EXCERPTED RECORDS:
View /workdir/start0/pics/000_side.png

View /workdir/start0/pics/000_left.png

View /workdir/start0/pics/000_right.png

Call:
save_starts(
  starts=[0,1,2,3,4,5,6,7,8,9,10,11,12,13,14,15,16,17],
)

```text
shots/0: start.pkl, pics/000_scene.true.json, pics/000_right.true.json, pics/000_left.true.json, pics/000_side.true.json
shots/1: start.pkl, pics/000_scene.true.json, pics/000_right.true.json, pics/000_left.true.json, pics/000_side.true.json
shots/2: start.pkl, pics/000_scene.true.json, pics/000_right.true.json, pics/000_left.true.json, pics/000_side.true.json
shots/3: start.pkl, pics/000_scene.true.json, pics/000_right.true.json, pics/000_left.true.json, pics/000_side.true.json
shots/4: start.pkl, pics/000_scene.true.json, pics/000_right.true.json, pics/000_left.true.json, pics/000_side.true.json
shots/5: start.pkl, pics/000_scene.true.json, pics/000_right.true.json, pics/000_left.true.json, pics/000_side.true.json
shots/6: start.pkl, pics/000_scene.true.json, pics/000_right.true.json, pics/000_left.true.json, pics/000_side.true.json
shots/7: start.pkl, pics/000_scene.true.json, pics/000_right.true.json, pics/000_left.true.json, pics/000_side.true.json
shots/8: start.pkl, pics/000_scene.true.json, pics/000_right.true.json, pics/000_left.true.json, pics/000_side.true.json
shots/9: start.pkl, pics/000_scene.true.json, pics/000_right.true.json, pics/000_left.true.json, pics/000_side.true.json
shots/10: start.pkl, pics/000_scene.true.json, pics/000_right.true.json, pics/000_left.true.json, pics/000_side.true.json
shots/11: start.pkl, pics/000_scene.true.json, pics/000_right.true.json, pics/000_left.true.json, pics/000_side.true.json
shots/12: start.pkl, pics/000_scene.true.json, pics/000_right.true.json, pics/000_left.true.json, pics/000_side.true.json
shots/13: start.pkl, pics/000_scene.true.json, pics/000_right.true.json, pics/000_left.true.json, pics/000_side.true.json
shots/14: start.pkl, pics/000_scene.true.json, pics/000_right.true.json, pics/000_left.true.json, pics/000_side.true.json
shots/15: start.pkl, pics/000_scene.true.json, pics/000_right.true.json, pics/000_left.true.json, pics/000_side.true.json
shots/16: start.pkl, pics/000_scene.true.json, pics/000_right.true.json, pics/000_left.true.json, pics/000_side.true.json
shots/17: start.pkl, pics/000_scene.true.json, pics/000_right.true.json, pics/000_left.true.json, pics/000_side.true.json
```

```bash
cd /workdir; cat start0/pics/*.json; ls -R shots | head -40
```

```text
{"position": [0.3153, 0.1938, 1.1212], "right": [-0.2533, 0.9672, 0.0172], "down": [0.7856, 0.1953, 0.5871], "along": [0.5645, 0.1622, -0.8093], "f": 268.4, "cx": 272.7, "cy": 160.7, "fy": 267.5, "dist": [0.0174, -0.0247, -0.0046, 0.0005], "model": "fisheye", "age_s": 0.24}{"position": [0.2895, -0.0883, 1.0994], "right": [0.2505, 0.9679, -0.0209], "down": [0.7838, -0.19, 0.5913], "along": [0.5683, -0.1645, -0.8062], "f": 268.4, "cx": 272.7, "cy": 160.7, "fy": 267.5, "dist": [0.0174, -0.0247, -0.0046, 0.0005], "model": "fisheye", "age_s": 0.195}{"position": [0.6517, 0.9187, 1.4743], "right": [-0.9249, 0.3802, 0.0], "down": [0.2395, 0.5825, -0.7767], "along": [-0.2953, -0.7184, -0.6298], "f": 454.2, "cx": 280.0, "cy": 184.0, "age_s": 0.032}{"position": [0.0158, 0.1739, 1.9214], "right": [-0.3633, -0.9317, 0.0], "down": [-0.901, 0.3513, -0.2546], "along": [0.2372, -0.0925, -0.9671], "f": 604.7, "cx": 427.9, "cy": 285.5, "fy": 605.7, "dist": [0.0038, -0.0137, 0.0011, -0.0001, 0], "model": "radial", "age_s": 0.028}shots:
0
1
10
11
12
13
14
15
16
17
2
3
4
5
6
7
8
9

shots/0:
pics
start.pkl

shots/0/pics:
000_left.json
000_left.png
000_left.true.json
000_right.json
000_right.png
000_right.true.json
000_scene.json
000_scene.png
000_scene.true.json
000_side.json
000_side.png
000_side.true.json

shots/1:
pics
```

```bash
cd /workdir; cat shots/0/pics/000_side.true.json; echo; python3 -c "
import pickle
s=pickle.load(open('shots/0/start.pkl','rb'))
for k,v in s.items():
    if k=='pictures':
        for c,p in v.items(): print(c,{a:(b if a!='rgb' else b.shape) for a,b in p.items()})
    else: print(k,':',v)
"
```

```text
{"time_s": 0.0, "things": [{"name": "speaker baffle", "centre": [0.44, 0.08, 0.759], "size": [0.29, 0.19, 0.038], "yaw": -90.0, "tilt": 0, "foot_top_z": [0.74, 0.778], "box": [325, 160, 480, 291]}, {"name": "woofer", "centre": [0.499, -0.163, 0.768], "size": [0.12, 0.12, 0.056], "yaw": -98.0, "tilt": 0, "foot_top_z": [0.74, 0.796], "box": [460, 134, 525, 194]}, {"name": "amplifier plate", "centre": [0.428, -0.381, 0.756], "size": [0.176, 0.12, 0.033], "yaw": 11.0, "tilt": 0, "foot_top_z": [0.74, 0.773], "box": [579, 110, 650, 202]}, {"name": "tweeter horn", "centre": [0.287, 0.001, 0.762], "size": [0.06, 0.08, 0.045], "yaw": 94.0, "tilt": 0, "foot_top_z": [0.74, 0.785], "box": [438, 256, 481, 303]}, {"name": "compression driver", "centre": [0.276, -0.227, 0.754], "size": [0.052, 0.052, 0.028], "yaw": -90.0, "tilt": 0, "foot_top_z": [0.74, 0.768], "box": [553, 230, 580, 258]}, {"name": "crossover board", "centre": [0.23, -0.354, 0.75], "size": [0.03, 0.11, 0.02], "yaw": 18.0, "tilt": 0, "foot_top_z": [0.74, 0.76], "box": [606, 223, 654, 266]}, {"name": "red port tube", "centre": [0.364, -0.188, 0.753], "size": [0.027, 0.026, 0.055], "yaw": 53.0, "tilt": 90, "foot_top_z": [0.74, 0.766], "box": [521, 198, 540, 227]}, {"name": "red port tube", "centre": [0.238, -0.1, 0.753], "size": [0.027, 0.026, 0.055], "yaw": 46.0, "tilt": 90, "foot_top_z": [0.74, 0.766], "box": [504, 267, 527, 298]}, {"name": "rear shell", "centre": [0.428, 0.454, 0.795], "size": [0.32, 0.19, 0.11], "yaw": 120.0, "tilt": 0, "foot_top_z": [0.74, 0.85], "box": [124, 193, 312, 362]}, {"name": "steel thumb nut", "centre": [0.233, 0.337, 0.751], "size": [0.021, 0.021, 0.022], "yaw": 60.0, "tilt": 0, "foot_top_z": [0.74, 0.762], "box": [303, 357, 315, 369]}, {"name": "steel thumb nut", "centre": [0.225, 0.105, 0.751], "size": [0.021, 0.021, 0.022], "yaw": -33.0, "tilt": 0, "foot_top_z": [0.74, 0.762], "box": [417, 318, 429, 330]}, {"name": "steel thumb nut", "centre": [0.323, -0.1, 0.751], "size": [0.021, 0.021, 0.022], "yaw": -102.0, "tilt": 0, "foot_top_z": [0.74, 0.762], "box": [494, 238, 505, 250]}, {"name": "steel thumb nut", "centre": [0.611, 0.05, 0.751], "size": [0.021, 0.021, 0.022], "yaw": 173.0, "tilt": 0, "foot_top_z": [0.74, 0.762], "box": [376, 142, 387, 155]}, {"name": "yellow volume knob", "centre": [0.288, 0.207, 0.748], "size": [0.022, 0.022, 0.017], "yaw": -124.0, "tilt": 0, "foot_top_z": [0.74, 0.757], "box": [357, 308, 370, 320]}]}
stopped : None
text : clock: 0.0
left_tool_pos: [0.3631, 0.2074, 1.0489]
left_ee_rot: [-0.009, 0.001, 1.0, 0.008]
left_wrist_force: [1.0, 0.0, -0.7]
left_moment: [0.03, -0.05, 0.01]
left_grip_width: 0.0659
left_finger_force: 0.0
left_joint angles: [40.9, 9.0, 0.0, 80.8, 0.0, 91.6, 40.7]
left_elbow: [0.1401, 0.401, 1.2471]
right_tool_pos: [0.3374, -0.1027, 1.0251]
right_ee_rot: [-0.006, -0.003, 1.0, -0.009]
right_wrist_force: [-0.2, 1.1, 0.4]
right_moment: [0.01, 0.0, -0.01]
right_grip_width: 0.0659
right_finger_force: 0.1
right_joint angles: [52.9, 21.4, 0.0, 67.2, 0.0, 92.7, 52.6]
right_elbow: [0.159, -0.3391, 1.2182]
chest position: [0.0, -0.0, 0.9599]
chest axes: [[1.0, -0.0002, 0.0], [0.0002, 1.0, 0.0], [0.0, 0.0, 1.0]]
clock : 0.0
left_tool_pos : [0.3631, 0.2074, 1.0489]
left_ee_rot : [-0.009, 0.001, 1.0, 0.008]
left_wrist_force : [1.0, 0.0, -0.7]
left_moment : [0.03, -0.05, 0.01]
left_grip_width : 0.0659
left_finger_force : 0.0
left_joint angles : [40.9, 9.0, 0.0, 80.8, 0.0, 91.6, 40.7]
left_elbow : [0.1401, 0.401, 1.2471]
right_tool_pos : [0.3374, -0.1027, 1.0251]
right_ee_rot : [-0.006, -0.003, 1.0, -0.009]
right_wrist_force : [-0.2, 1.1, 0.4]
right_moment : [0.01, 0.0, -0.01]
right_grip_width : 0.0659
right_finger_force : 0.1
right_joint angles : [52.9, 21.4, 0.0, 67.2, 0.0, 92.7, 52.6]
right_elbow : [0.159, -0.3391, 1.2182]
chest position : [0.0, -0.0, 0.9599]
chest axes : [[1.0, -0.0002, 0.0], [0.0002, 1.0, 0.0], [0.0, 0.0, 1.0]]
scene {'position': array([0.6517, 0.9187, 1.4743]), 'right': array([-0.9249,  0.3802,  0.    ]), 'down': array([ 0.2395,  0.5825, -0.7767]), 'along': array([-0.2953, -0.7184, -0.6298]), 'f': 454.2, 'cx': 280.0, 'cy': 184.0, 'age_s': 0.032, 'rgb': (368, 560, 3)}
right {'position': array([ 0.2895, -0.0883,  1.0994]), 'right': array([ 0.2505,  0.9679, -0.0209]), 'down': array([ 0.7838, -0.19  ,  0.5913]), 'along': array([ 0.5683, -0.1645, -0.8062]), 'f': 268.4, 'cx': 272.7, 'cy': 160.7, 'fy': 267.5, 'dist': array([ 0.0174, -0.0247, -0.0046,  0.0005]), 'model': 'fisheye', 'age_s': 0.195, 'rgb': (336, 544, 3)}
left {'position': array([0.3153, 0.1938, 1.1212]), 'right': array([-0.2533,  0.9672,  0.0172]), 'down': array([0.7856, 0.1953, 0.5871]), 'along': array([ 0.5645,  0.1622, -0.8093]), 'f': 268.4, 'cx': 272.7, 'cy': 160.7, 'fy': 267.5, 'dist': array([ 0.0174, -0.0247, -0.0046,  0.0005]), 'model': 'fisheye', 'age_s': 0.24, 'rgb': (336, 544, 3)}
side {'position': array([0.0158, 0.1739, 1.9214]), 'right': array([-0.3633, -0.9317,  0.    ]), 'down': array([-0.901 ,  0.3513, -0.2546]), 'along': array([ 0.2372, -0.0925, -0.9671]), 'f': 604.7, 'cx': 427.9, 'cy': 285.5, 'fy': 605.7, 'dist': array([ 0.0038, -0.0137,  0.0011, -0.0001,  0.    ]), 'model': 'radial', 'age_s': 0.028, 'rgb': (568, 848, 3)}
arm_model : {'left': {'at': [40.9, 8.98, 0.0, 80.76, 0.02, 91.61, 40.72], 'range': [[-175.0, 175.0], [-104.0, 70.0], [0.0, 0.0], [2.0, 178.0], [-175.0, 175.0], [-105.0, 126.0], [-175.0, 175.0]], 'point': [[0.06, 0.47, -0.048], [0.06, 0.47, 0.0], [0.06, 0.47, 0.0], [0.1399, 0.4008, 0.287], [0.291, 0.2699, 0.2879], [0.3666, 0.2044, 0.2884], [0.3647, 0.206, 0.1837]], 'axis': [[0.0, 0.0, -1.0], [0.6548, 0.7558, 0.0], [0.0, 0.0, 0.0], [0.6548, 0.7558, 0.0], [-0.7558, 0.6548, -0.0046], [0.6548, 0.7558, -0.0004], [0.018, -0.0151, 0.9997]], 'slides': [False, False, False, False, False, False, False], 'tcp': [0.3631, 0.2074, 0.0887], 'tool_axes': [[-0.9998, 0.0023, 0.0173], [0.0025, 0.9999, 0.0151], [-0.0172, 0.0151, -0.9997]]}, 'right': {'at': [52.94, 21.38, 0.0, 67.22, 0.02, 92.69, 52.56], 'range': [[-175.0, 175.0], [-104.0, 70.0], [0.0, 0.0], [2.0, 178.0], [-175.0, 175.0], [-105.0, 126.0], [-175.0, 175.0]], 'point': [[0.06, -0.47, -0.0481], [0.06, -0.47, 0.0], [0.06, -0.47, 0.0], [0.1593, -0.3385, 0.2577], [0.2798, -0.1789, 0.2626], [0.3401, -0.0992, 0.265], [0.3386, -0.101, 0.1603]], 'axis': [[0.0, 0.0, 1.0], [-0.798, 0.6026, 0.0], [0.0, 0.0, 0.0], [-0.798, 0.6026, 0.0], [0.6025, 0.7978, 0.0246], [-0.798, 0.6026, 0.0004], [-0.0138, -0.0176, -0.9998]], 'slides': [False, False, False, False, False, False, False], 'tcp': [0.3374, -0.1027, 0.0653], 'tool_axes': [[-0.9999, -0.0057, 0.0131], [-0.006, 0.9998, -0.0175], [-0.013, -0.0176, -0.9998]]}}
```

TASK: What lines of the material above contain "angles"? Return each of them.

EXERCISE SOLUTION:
left_joint angles: [40.9, 9.0, 0.0, 80.8, 0.0, 91.6, 40.7]
right_joint angles: [52.9, 21.4, 0.0, 67.2, 0.0, 92.7, 52.6]
left_joint angles : [40.9, 9.0, 0.0, 80.8, 0.0, 91.6, 40.7]
right_joint angles : [52.9, 21.4, 0.0, 67.2, 0.0, 92.7, 52.6]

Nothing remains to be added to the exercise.